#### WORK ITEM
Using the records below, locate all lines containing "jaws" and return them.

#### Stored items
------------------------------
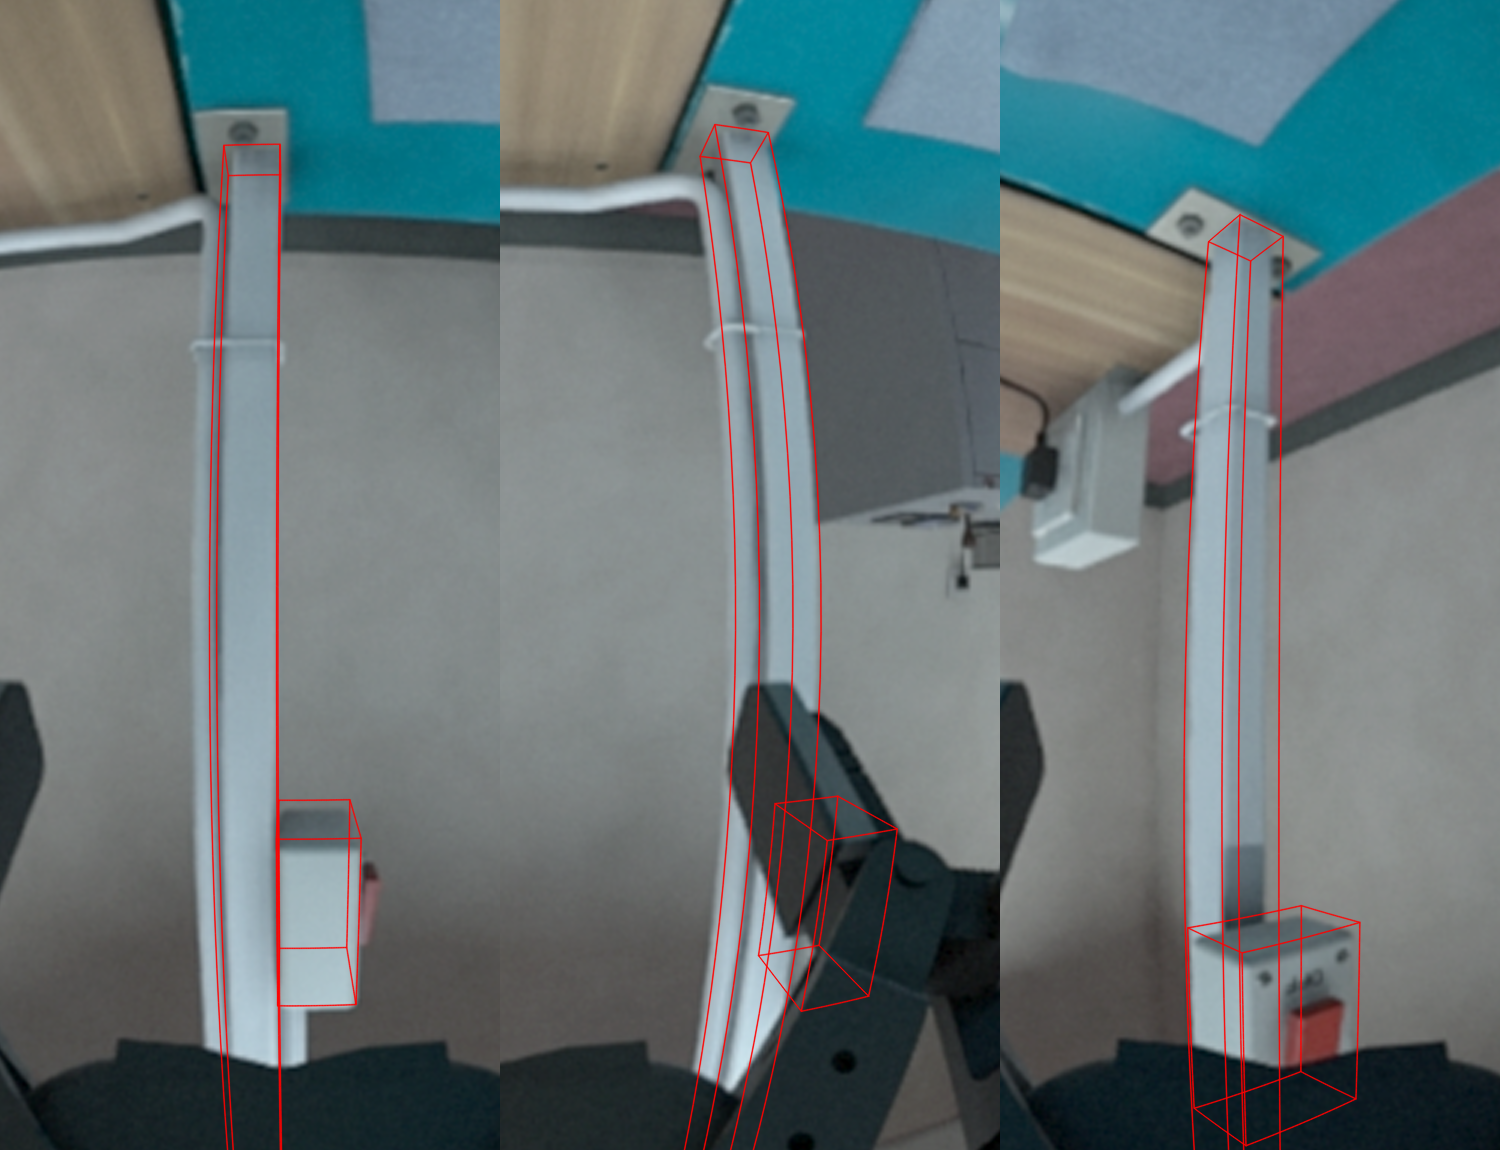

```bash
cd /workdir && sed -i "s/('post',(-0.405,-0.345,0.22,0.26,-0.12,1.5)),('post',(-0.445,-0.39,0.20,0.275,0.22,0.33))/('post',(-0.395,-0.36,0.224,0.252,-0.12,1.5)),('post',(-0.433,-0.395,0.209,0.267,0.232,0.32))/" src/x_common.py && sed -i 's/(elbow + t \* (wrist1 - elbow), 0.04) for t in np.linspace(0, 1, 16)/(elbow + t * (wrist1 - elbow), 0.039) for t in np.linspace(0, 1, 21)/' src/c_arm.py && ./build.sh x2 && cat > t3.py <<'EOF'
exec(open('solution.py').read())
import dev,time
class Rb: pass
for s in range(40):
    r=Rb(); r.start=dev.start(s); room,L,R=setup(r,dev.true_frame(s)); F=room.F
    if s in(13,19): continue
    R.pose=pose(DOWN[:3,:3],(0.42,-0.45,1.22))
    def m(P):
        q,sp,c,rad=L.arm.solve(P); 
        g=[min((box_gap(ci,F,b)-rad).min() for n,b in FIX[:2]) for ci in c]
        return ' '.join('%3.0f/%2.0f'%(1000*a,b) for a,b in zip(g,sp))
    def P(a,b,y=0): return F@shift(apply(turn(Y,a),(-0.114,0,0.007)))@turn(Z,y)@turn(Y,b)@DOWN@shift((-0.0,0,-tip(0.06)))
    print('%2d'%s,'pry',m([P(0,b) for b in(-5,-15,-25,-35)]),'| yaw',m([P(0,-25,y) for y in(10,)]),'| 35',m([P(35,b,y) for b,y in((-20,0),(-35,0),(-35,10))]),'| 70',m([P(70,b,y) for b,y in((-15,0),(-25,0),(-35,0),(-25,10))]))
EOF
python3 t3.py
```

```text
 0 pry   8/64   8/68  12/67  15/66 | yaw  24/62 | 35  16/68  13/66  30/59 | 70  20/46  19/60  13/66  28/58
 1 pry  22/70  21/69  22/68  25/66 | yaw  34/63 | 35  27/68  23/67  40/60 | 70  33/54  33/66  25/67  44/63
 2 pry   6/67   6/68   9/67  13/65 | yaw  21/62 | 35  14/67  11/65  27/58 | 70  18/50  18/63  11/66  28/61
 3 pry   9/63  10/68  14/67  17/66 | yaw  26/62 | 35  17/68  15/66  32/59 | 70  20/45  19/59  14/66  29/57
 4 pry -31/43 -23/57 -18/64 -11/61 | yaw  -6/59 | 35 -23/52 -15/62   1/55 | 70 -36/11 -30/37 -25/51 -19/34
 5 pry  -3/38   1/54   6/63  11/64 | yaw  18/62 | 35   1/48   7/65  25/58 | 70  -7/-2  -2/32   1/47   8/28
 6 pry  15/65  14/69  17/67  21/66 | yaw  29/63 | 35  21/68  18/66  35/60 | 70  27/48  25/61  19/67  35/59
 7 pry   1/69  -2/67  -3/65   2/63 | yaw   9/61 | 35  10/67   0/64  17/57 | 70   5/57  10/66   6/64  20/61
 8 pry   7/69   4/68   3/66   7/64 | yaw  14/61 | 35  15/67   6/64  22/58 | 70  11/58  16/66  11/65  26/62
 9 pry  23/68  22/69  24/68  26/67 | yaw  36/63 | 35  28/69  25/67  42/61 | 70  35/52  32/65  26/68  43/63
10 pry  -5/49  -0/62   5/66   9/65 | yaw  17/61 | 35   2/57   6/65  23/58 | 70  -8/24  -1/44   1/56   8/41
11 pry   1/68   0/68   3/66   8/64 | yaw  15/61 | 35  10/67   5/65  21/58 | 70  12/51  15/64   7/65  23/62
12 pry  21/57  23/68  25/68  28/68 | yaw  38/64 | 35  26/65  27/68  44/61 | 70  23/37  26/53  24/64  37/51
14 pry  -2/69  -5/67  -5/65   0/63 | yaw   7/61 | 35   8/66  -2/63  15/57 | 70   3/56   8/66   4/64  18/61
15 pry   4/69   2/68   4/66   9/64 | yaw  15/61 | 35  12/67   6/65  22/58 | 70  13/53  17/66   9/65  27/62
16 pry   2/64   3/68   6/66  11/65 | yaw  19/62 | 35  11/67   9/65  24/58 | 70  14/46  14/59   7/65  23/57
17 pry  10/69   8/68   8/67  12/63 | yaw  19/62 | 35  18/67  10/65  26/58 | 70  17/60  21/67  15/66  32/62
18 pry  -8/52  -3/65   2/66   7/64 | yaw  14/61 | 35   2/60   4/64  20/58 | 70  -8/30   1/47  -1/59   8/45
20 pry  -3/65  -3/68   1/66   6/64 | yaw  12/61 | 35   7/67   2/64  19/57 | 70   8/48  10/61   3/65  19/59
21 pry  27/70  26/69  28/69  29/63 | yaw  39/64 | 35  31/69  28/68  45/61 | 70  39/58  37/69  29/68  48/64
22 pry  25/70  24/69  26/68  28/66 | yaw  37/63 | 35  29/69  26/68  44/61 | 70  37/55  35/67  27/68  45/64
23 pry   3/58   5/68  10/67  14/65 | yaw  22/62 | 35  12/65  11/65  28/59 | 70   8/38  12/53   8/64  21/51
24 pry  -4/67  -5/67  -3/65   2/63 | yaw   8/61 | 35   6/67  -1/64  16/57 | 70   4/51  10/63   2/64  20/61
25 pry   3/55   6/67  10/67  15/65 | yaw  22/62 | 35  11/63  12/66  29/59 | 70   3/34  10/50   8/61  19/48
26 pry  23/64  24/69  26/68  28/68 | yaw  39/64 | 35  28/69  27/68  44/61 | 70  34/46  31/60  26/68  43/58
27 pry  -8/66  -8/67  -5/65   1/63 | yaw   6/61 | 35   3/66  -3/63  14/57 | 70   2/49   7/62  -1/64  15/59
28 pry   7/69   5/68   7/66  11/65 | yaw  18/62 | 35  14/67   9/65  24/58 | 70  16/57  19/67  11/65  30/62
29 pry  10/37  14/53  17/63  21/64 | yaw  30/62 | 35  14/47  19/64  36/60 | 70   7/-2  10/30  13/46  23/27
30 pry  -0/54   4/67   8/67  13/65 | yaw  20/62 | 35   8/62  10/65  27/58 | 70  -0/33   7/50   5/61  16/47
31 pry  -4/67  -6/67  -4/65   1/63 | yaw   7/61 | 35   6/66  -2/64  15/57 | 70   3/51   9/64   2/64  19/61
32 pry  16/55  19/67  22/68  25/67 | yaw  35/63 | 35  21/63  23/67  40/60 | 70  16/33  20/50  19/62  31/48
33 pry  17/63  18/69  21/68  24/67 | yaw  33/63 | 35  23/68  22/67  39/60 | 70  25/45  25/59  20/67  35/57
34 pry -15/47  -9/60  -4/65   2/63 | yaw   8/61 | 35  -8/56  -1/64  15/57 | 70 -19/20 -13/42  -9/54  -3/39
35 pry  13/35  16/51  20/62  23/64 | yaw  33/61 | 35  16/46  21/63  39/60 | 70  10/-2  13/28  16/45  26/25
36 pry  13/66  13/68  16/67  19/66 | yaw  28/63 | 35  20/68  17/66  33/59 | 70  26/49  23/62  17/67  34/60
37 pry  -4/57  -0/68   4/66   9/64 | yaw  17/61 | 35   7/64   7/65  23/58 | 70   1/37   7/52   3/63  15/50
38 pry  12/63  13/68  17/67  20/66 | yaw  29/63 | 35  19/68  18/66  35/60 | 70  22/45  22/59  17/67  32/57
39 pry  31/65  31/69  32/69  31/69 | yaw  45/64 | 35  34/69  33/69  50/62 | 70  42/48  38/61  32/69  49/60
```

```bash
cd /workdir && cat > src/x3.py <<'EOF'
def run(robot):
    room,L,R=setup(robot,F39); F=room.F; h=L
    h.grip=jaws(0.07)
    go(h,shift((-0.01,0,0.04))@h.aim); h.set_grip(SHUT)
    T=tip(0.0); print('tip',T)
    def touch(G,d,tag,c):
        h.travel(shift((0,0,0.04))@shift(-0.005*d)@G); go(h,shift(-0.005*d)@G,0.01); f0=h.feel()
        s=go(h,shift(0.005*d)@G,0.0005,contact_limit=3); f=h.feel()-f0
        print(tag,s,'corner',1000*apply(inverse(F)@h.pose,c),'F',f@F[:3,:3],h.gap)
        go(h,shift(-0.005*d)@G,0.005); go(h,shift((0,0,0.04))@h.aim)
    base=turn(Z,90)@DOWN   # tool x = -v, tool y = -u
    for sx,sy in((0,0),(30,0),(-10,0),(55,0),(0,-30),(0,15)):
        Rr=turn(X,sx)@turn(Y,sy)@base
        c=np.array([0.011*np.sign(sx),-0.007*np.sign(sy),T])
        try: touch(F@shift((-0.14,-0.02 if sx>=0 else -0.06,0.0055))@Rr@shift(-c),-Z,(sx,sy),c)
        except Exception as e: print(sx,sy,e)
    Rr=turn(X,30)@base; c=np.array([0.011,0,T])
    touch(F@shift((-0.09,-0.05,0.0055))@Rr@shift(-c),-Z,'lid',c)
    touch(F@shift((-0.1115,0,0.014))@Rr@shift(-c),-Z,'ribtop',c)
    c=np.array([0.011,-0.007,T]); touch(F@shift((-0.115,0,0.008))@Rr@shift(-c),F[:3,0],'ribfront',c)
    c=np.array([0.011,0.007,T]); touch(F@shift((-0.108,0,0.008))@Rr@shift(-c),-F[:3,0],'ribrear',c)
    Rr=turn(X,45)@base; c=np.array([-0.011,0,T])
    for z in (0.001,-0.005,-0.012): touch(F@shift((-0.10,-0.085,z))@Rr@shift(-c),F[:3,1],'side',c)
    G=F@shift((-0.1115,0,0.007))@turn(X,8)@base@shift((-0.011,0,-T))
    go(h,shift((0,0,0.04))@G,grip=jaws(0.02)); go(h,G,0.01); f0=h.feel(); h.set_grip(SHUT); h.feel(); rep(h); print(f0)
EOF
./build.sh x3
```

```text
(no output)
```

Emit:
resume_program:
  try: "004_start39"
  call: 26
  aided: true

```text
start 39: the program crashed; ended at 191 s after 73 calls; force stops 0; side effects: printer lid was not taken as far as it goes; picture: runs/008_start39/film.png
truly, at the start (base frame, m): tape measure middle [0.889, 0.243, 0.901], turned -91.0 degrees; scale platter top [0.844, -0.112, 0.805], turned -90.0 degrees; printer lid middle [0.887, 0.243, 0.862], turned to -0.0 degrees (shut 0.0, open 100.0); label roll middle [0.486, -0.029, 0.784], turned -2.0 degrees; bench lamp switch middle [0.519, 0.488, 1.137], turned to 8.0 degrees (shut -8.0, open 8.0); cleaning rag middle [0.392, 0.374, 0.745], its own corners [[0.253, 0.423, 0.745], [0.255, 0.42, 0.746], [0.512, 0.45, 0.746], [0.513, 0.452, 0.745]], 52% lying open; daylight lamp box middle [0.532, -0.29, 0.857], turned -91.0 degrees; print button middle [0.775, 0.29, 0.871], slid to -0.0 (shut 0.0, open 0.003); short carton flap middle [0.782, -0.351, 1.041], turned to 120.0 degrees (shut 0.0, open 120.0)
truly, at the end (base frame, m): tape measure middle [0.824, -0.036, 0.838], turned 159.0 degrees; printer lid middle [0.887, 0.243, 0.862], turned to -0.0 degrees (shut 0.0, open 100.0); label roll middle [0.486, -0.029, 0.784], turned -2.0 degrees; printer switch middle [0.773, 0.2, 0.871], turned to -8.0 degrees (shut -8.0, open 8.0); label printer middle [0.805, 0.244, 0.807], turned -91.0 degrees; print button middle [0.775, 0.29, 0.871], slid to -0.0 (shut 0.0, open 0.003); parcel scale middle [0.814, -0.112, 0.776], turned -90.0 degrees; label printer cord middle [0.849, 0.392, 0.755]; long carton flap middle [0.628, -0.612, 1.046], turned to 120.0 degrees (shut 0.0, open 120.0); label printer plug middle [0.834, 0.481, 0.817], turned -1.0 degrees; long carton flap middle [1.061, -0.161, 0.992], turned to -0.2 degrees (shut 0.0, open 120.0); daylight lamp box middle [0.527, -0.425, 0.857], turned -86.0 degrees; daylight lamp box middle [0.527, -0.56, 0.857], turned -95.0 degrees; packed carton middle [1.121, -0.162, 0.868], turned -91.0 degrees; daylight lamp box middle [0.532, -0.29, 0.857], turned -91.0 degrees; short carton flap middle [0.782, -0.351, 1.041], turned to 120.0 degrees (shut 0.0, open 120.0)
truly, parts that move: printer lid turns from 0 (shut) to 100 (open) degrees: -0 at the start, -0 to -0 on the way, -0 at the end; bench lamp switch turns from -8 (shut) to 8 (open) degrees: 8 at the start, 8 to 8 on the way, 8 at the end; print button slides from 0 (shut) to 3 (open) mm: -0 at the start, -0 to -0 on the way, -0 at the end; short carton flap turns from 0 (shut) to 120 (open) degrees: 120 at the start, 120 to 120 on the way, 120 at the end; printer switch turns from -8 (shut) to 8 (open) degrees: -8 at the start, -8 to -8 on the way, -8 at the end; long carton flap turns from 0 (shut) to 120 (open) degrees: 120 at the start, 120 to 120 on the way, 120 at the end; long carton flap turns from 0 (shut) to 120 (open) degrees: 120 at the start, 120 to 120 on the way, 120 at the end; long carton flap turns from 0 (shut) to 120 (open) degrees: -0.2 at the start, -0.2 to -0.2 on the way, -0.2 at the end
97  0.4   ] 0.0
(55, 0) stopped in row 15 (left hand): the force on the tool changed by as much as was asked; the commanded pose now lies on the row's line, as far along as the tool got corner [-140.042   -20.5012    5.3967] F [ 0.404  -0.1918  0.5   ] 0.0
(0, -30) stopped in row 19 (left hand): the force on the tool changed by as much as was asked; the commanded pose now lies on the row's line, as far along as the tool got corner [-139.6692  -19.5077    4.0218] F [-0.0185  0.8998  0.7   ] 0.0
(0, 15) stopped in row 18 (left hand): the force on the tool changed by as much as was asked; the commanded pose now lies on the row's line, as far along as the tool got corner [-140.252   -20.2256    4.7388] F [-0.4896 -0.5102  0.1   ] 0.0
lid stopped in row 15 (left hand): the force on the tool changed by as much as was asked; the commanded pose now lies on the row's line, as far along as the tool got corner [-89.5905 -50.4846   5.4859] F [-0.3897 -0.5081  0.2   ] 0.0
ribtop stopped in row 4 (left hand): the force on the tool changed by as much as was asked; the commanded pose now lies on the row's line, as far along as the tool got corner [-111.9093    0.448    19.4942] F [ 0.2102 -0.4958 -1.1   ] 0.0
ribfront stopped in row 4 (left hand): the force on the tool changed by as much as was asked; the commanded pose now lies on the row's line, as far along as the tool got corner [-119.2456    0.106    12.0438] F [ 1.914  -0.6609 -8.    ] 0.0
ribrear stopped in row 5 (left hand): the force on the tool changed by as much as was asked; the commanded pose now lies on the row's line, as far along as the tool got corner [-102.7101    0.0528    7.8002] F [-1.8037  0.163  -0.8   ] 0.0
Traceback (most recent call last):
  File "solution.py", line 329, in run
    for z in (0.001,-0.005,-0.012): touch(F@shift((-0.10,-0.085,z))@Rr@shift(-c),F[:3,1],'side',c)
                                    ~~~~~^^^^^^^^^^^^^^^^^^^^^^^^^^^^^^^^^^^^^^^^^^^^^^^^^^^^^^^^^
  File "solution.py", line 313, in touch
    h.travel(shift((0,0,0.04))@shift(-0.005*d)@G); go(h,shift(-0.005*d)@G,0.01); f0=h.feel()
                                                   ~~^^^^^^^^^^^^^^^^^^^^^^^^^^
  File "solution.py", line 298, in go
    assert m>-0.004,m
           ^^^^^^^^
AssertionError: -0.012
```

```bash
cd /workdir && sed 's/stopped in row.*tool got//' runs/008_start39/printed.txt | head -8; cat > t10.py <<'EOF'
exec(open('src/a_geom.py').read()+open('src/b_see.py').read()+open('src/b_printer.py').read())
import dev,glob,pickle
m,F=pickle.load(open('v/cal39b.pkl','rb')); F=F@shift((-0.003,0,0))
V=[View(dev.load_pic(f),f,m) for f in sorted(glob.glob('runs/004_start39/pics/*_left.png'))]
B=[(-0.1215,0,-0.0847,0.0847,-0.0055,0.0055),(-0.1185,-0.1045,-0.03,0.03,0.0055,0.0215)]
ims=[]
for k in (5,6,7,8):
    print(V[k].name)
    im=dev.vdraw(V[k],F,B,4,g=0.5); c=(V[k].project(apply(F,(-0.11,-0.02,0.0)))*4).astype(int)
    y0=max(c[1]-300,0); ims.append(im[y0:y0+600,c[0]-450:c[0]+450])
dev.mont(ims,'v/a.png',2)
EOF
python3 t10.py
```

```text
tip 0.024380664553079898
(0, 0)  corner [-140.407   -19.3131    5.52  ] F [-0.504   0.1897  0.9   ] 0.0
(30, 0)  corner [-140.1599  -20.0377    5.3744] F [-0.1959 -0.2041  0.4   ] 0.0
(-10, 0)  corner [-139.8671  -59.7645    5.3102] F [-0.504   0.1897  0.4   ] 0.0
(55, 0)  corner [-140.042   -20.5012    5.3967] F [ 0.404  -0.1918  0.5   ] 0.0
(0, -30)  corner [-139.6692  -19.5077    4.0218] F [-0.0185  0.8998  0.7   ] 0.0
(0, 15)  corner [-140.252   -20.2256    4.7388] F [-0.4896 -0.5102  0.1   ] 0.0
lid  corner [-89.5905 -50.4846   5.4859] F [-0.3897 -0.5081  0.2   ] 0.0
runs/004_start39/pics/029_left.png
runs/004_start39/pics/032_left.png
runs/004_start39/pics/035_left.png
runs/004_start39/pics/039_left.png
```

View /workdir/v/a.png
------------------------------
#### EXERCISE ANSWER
    h.grip=jaws(0.07)
    go(h,shift((0,0,0.04))@G,grip=jaws(0.02)); go(h,G,0.01); f0=h.feel(); h.set_grip(SHUT); h.feel(); rep(h); print(f0)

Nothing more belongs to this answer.